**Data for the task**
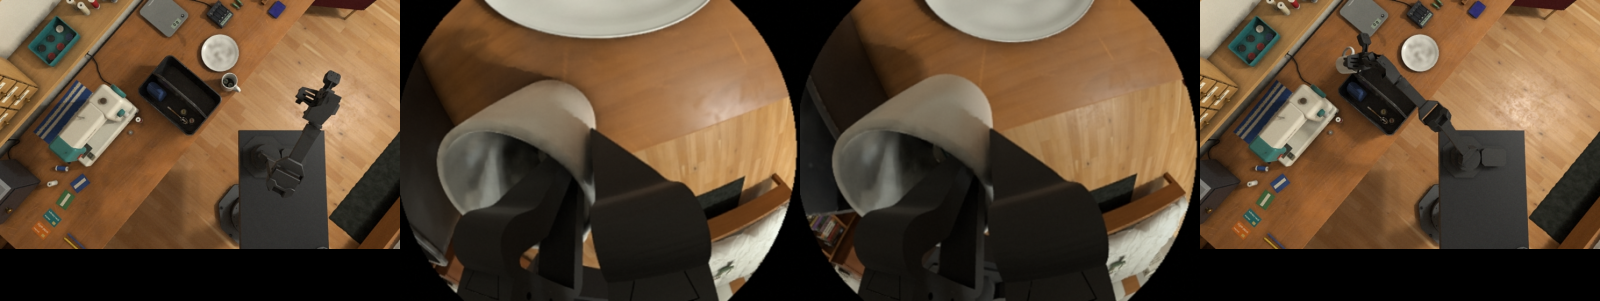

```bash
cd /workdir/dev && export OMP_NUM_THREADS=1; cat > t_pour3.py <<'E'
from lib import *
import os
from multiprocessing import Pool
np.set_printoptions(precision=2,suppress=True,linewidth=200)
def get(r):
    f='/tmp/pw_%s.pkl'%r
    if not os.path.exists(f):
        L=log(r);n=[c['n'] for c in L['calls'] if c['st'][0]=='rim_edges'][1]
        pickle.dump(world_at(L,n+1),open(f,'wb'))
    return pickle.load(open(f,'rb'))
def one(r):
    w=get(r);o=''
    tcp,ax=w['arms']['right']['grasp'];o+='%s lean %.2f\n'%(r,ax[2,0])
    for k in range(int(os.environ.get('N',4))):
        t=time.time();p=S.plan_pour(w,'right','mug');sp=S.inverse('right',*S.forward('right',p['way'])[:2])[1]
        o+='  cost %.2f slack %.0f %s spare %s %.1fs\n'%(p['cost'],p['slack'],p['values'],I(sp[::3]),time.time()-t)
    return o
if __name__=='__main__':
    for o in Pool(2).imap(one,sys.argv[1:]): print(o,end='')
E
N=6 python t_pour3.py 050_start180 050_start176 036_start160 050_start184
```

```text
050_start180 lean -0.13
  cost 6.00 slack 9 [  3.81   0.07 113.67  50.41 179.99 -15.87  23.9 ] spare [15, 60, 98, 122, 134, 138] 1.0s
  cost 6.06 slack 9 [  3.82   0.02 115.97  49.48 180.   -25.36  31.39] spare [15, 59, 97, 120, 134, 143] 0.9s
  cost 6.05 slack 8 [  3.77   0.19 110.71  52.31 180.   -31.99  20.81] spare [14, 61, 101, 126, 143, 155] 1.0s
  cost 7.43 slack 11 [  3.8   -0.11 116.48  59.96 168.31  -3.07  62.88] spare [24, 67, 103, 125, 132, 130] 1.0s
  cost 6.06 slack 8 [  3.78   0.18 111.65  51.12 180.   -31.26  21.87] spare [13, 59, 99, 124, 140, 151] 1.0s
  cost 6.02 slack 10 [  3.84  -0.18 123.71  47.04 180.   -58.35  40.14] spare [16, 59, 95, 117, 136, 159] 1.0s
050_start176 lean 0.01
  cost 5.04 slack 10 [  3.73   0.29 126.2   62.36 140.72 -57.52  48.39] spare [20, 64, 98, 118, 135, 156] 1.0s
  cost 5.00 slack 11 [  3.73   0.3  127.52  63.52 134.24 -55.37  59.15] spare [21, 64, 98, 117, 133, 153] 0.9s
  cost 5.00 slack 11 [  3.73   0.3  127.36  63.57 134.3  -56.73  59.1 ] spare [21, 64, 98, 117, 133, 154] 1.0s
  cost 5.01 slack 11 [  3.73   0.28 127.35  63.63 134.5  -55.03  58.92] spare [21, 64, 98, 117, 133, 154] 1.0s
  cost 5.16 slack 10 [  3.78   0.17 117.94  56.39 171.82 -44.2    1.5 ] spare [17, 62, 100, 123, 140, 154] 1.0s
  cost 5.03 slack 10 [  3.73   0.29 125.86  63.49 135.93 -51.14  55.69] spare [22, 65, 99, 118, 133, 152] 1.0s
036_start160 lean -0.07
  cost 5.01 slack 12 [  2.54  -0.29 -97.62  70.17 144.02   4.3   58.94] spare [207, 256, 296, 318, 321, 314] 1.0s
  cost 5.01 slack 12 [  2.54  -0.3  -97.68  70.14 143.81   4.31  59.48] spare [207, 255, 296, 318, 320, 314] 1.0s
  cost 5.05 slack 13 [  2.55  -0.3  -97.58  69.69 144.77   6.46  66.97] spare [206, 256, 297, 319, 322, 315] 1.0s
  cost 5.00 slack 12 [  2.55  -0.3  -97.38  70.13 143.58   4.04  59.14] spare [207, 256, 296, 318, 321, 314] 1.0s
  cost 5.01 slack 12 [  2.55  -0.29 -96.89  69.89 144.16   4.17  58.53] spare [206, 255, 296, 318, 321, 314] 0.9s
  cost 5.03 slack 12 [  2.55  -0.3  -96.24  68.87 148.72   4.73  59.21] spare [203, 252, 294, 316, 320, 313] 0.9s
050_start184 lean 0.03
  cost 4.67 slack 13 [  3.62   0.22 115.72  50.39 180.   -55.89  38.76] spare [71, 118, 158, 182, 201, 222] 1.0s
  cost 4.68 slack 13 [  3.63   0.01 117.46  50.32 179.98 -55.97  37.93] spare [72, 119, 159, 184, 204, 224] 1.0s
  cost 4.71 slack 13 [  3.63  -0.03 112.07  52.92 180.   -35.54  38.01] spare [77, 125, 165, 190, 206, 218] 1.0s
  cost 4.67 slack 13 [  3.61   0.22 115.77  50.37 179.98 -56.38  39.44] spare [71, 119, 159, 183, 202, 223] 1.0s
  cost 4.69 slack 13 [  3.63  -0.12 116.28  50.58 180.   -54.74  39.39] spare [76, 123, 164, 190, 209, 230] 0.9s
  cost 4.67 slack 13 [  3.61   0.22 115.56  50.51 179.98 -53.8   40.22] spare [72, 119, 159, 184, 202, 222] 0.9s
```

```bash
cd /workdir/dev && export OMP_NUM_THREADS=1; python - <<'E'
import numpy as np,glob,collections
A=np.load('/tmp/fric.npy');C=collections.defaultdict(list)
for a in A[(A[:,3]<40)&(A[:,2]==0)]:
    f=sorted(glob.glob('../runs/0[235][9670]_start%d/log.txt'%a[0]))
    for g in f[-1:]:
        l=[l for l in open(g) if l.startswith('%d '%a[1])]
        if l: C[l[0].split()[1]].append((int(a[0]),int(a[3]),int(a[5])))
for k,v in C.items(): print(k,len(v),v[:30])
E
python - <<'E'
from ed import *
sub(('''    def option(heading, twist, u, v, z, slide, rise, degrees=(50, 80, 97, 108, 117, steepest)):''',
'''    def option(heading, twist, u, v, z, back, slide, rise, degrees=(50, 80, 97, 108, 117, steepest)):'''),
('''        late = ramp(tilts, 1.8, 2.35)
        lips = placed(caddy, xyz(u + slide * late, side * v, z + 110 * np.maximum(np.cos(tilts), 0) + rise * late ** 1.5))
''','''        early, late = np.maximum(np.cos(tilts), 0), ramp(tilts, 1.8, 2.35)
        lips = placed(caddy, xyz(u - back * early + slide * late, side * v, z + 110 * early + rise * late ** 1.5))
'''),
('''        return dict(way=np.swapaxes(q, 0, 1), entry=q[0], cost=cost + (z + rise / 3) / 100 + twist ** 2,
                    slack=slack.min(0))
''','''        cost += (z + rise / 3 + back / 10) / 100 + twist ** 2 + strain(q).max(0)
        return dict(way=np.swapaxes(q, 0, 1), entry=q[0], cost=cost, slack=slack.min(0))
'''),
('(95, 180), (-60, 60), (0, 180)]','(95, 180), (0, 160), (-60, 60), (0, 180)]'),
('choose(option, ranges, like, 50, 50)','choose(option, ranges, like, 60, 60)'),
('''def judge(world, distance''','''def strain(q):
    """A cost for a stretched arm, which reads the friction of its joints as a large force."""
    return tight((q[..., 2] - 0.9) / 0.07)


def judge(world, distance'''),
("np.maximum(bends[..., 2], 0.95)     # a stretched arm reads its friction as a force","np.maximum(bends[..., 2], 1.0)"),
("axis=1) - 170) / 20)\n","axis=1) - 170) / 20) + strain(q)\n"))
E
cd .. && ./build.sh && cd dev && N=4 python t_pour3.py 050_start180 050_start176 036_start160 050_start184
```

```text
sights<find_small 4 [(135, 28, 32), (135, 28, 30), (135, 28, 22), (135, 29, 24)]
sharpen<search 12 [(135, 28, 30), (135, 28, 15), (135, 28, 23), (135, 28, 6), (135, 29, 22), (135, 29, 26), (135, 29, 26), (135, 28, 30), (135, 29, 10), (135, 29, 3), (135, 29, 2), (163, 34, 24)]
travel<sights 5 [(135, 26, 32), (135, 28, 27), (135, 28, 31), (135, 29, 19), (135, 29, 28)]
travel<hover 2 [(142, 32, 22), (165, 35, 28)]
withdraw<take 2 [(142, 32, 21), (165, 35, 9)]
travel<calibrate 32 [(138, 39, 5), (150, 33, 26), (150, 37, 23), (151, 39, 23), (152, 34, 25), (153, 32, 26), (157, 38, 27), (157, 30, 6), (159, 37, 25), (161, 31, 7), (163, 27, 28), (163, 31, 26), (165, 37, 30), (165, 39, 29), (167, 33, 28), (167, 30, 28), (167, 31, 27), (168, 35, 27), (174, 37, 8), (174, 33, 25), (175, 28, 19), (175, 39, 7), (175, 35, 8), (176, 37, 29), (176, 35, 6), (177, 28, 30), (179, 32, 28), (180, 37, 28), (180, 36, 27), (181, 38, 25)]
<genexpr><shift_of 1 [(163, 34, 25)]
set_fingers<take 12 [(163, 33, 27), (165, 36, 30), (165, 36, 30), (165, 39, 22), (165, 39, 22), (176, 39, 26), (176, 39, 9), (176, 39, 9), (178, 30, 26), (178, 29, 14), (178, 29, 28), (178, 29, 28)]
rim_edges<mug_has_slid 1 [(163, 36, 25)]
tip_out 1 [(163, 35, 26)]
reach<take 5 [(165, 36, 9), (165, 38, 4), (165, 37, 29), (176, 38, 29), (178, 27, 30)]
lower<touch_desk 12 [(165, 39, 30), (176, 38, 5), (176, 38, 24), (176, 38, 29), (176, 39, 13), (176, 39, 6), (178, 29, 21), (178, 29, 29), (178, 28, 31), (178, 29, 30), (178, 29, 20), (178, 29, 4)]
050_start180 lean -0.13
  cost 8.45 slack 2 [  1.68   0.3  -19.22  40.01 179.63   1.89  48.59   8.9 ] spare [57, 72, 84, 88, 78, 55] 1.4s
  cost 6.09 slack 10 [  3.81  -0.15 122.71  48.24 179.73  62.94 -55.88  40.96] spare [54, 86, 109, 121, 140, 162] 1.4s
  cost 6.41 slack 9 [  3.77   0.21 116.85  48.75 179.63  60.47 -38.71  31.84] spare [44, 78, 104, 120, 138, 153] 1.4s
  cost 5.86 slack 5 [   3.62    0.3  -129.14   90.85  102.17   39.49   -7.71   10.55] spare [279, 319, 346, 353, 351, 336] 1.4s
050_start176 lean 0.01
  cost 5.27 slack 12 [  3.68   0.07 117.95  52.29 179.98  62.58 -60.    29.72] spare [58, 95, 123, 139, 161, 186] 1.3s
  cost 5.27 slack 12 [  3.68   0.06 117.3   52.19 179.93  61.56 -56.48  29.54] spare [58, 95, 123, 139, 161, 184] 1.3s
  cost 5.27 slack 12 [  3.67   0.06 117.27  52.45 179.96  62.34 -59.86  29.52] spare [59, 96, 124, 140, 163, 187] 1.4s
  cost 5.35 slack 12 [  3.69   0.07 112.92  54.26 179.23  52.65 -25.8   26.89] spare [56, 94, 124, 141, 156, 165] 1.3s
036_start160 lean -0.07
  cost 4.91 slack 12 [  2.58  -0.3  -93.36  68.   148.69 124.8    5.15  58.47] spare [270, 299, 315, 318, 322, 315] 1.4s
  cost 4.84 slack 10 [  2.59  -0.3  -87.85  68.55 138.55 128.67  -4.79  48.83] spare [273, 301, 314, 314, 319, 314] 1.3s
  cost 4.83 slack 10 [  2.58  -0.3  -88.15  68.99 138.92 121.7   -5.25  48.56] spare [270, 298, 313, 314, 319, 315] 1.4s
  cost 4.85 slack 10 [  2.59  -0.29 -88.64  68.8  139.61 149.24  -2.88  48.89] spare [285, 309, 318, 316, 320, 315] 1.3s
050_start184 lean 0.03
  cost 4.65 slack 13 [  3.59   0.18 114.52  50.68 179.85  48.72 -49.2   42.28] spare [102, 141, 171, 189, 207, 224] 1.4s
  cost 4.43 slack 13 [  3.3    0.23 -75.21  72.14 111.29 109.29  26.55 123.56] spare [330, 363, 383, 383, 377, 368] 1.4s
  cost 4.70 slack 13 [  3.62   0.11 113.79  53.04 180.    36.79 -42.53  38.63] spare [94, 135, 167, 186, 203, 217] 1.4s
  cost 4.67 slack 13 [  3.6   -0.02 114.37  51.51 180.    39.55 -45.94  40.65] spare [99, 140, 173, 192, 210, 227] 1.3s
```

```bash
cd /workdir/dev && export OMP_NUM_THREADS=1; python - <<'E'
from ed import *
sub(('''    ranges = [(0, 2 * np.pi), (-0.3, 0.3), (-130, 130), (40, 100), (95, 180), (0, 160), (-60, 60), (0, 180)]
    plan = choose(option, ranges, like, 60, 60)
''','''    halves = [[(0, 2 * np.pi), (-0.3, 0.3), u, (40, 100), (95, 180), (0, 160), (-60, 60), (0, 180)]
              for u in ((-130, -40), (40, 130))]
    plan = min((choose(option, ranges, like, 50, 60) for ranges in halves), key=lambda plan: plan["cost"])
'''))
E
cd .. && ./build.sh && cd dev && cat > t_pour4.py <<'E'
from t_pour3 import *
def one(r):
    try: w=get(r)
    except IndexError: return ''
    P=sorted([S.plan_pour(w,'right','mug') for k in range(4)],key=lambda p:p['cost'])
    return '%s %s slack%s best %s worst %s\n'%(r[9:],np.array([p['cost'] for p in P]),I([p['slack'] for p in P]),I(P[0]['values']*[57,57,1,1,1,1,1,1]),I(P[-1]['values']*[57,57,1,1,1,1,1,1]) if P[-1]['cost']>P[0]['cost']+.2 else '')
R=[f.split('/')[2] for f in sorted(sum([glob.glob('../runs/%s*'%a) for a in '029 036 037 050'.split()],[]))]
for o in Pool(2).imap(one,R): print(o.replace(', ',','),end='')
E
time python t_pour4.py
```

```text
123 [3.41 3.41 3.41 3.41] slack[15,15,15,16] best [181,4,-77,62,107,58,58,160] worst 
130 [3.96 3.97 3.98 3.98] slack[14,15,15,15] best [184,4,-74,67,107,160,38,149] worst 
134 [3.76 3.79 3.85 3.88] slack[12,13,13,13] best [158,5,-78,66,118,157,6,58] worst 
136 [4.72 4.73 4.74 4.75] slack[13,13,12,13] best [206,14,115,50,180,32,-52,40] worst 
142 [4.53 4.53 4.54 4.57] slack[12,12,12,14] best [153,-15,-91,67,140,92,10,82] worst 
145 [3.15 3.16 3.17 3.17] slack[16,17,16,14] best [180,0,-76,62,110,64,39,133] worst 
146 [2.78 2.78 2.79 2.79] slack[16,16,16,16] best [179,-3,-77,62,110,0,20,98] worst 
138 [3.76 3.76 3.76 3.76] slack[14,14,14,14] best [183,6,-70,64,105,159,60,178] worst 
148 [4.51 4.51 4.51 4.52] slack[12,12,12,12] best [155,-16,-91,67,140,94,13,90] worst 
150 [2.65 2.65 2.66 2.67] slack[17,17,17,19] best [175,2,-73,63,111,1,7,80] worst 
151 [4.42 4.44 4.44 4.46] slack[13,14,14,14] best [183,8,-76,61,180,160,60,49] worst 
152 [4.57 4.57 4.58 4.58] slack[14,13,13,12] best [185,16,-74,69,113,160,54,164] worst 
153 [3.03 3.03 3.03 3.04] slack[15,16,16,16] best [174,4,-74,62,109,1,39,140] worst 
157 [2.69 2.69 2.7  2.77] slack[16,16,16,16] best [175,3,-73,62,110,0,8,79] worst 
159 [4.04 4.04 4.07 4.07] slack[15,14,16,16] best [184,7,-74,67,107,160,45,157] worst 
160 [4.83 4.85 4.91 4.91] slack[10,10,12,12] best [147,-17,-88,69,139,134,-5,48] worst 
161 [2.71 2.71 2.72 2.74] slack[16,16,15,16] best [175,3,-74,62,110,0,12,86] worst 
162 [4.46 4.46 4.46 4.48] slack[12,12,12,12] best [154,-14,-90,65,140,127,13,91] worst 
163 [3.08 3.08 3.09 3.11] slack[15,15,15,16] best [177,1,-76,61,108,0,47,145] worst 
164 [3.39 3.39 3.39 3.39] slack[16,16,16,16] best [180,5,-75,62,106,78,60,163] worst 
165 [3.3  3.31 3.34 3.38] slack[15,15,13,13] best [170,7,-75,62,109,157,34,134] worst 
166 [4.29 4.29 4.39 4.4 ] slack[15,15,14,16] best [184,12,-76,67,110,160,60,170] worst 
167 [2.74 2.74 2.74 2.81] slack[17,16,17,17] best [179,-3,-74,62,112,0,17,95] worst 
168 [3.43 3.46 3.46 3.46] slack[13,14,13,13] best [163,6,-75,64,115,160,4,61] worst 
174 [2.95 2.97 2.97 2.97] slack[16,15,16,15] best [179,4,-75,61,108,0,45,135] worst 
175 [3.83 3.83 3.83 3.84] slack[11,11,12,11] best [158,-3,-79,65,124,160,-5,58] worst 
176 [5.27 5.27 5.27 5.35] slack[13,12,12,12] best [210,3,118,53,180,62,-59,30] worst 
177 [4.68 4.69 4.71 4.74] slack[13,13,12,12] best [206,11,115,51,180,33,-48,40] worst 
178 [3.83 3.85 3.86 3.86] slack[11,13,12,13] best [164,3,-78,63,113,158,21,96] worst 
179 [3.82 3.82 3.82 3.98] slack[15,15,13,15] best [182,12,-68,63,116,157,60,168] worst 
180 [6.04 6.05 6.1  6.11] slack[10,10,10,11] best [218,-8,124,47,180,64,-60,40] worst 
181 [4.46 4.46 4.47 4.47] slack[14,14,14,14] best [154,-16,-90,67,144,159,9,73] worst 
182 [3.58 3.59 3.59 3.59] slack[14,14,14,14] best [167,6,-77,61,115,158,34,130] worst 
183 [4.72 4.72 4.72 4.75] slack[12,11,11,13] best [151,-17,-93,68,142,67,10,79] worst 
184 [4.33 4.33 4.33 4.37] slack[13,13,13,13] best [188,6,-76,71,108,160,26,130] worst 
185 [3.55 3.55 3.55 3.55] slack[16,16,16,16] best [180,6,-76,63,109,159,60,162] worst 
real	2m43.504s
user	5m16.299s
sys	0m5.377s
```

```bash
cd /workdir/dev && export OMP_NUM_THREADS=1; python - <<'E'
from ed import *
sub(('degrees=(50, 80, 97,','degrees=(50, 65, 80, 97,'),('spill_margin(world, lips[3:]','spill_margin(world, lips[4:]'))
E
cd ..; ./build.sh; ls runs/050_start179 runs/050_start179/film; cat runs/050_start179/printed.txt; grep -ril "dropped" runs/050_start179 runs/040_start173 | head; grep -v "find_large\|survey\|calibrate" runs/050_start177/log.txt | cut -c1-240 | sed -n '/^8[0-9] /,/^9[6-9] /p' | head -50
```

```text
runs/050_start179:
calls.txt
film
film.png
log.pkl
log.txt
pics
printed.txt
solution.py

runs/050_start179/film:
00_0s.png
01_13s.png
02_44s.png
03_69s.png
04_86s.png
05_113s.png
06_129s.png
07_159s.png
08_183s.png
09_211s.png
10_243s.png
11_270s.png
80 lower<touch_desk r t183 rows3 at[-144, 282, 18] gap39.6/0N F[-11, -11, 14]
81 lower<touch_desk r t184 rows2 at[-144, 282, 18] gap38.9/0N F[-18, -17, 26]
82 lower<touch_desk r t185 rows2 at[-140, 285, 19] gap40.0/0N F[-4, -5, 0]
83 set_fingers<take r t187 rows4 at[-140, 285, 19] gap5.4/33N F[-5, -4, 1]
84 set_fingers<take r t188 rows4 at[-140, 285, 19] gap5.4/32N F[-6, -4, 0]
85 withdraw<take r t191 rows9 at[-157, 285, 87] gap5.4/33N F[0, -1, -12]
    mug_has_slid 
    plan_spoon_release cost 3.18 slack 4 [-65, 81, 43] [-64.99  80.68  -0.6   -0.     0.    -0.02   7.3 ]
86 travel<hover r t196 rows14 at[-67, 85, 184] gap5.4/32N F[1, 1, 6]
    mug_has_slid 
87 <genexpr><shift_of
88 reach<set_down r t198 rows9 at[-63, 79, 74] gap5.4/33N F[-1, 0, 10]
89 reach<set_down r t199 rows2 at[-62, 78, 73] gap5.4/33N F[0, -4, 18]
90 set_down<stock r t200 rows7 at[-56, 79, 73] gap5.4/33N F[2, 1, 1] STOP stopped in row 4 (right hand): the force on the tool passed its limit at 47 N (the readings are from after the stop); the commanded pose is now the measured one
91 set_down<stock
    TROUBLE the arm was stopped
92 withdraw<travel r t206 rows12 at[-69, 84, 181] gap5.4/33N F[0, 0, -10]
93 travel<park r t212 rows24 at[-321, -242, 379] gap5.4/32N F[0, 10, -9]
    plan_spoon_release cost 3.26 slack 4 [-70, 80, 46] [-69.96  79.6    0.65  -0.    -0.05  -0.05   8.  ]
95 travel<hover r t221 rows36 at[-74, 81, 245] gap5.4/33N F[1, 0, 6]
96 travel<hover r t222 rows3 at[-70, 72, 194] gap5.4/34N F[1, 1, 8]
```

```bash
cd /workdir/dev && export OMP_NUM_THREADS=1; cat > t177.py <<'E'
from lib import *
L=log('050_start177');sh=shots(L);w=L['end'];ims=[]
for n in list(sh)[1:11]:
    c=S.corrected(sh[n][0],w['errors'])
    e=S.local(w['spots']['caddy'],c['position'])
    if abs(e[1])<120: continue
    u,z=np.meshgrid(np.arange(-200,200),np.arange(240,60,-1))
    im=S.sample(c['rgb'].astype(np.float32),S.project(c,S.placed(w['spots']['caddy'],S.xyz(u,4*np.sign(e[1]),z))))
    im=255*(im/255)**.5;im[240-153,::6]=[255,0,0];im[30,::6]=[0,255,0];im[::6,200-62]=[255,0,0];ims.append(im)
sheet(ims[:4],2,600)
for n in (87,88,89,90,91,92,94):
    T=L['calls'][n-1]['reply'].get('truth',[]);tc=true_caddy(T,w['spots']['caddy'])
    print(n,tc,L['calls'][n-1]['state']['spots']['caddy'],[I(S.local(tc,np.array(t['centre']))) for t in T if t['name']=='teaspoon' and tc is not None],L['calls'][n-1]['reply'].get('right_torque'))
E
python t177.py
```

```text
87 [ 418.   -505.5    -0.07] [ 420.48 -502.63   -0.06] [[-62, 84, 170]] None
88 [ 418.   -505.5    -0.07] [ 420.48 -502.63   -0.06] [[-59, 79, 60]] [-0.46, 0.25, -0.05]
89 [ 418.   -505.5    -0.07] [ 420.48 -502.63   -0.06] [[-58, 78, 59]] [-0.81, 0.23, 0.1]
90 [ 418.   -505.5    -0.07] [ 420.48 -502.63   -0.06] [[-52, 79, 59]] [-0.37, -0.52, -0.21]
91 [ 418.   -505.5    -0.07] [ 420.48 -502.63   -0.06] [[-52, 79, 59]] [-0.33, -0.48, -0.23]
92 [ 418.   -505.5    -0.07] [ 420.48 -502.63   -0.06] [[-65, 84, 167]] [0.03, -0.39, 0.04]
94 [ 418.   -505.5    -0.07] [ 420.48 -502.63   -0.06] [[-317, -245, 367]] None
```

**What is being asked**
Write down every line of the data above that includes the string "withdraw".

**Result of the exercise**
withdraw<take 2 [(142, 32, 21), (165, 35, 9)]
85 withdraw<take r t191 rows9 at[-157, 285, 87] gap5.4/33N F[0, -1, -12]
92 withdraw<travel r t206 rows12 at[-69, 84, 181] gap5.4/33N F[0, 0, -10]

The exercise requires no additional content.